Soumbedioune village overview

The items I found were amazing: artistic bags, bracelets, baskets, dresses… And the most interesting thing for me was the amazing artwork from local artists. It was so beautiful and amazing, even if some of them you can see the mark of time on them. I wanted them so much…

But, I had a problem:

How do I transport them to Hamburg?

It was not possible. I had no other choice, I had to find another item. Like the ones below, I bought some sculptures.
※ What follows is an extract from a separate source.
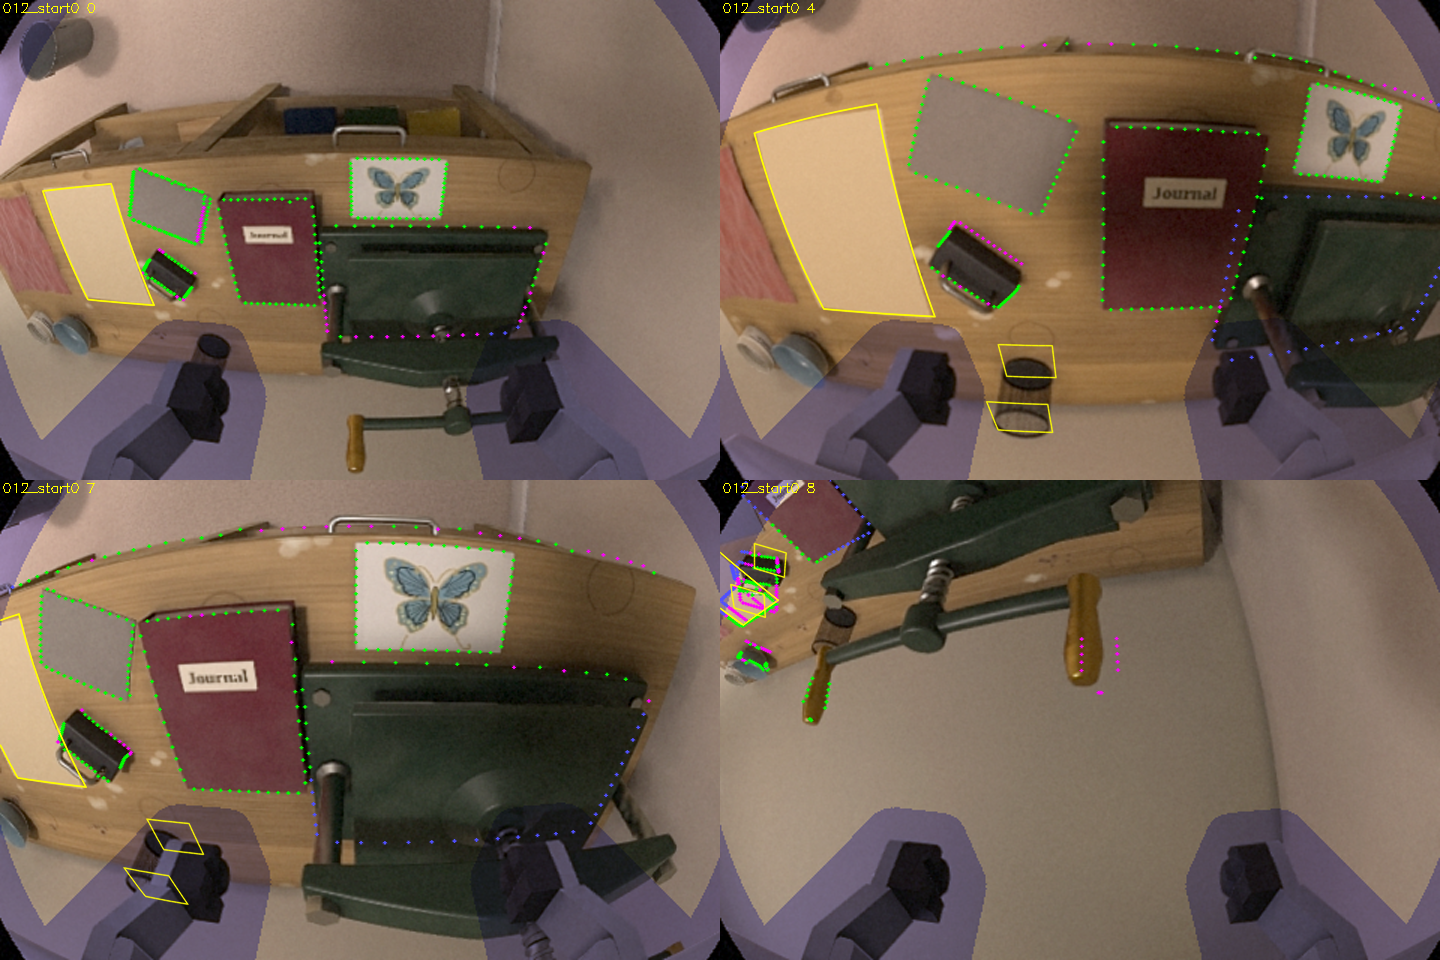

Small sculptures you can put in a suitcase

Since then, I have been asking… What if those artworks could be :

  • Digitized
  • Sharable
  • Authentified
  • Preserved

It would be more “transportable”.

It took me two years to figure out a solution: NFTs

A brief history

In 2008, an anonymous person called Satoshi Nakamoto to launch Bitcoin. It’s money on the Internet, without banks, without a middle man.

First, what is money?

Money is often defined in terms of the three functions or services that it provides :

  • Medium of exchange: Money’s most important function is as a medium of exchange to ease transactions. Without money, all transactions would have to be conducted by barter. It involves direct exchange of one good or service for another.
  • Store of value: To be a medium of exchange, money must hold its value over time; that is, it must be a store of value. Otherwise, money could not be stored for some period and remain valuable in exchange.
  • Unit of account: Money also functions as a unit of account, providing a common measure of the value of goods and services being exchanged.

How did Satoshi manage to create “Internet money” with these functions?

He leveraged something called Blockchain.

Blockchain is a register where every transaction is recorded. Its characteristic :

  • Immutability: No possibility to make a change on the register once data is in the ledger.
  • Decentralized: No one owns the technology, it’s shared among the users.
  • Anonymity: You don’t need to give your credentials, a random password is given to you only.
  • Security: It’s almost impossible to hack because of the density of the network.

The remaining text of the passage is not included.